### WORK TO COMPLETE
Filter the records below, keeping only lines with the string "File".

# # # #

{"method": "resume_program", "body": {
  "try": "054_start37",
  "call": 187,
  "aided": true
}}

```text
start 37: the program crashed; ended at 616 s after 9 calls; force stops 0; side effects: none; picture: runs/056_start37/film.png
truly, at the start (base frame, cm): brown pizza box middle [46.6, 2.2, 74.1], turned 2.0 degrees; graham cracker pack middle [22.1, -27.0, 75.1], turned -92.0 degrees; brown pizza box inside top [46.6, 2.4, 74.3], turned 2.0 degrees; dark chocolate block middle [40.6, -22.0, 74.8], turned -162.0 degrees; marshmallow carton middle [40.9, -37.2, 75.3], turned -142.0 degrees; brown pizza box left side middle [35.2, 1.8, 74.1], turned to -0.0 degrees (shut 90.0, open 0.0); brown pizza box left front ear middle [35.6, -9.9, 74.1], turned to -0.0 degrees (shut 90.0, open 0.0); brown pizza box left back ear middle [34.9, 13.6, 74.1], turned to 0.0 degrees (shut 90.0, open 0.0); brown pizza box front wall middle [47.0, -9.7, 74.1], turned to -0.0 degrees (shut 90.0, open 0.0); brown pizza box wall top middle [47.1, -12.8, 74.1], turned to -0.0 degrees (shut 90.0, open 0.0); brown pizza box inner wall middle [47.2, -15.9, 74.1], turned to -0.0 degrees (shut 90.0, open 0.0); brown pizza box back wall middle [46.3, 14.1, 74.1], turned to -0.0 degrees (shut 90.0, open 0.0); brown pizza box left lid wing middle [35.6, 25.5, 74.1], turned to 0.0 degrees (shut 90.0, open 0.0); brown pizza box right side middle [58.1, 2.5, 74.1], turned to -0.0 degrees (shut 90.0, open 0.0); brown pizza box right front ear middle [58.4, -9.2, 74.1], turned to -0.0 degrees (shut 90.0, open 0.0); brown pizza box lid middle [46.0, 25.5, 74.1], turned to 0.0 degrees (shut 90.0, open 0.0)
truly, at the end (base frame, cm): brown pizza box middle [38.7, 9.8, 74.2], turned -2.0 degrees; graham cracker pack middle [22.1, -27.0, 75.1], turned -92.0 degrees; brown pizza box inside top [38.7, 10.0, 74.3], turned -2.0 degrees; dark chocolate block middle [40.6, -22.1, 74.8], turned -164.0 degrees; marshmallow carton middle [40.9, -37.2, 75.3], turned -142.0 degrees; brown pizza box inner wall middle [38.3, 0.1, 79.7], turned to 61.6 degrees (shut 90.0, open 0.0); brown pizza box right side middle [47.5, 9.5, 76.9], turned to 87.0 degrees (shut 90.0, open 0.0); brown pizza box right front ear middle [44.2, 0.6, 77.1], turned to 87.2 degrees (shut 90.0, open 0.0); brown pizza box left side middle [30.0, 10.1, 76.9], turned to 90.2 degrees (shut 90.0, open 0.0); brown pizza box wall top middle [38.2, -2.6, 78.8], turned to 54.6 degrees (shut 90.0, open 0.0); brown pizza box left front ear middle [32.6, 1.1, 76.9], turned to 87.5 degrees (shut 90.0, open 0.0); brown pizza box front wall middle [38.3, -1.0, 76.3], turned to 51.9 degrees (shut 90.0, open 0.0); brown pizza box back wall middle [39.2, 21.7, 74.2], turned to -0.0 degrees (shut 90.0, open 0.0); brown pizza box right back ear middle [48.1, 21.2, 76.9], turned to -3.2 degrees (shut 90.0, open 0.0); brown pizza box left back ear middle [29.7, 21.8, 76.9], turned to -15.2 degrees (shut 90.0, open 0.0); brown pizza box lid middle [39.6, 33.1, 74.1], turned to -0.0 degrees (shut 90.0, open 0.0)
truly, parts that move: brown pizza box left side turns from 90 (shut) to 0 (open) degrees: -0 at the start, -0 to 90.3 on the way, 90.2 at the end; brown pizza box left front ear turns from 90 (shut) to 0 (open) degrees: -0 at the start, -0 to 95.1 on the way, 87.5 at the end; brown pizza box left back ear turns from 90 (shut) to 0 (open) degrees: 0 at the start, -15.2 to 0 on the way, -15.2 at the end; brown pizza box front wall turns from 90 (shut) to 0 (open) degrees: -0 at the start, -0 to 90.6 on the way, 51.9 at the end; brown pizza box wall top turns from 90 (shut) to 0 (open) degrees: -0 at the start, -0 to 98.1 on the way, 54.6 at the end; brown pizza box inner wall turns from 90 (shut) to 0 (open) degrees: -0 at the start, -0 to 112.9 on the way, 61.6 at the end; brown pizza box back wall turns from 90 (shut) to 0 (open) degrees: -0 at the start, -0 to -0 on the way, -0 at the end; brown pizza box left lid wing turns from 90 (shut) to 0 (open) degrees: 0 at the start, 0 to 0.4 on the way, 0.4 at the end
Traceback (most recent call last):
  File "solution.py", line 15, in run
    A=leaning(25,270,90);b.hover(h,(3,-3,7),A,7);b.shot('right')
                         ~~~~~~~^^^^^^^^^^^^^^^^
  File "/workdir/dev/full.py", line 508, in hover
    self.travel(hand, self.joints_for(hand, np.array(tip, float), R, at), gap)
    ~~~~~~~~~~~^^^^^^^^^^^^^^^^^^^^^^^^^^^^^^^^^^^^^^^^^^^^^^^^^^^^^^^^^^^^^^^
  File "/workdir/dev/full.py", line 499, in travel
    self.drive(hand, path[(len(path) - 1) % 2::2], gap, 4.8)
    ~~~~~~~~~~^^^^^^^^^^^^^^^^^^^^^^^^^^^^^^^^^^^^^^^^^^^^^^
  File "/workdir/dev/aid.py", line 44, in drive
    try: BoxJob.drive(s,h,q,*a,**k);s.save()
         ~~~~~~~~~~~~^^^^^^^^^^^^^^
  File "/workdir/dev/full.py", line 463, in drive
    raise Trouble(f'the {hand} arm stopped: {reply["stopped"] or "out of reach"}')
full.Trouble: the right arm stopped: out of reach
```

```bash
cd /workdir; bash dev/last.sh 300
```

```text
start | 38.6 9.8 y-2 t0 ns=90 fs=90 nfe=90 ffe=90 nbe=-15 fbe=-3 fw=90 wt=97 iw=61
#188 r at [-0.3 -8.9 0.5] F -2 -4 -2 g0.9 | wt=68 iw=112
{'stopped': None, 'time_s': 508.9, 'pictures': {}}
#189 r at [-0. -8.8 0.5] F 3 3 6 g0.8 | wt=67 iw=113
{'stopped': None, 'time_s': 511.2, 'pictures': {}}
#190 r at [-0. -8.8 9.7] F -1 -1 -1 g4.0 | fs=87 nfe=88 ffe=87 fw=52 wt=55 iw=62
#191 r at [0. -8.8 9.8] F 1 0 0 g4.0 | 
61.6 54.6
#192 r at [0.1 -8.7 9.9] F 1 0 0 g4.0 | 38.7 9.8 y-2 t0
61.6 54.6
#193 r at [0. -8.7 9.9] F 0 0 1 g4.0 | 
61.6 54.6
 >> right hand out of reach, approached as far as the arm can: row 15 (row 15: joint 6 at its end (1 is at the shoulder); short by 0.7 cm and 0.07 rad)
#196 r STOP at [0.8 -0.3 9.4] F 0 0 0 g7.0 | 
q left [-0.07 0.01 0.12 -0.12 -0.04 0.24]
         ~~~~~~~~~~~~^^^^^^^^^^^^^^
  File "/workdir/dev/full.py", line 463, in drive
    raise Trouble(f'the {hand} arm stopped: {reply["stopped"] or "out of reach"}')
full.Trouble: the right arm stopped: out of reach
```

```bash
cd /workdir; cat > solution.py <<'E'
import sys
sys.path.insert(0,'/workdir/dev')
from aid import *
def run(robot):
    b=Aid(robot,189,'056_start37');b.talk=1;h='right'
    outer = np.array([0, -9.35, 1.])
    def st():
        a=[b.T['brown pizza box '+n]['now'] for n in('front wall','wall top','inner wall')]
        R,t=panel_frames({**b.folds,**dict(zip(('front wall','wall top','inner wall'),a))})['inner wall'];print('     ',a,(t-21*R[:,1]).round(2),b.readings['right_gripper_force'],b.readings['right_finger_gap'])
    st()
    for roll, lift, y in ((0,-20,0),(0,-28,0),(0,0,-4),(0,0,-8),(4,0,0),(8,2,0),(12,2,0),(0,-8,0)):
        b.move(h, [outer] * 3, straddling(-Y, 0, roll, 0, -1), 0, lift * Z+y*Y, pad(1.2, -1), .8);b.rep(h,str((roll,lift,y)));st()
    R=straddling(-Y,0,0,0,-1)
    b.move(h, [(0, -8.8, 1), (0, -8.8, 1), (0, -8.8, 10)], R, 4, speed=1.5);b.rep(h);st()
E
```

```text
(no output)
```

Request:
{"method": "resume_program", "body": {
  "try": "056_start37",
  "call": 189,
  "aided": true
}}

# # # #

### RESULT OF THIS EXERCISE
  File "solution.py", line 15, in run
  File "/workdir/dev/full.py", line 508, in hover
  File "/workdir/dev/full.py", line 499, in travel
  File "/workdir/dev/aid.py", line 44, in drive
  File "/workdir/dev/full.py", line 463, in drive
  File "/workdir/dev/full.py", line 463, in drive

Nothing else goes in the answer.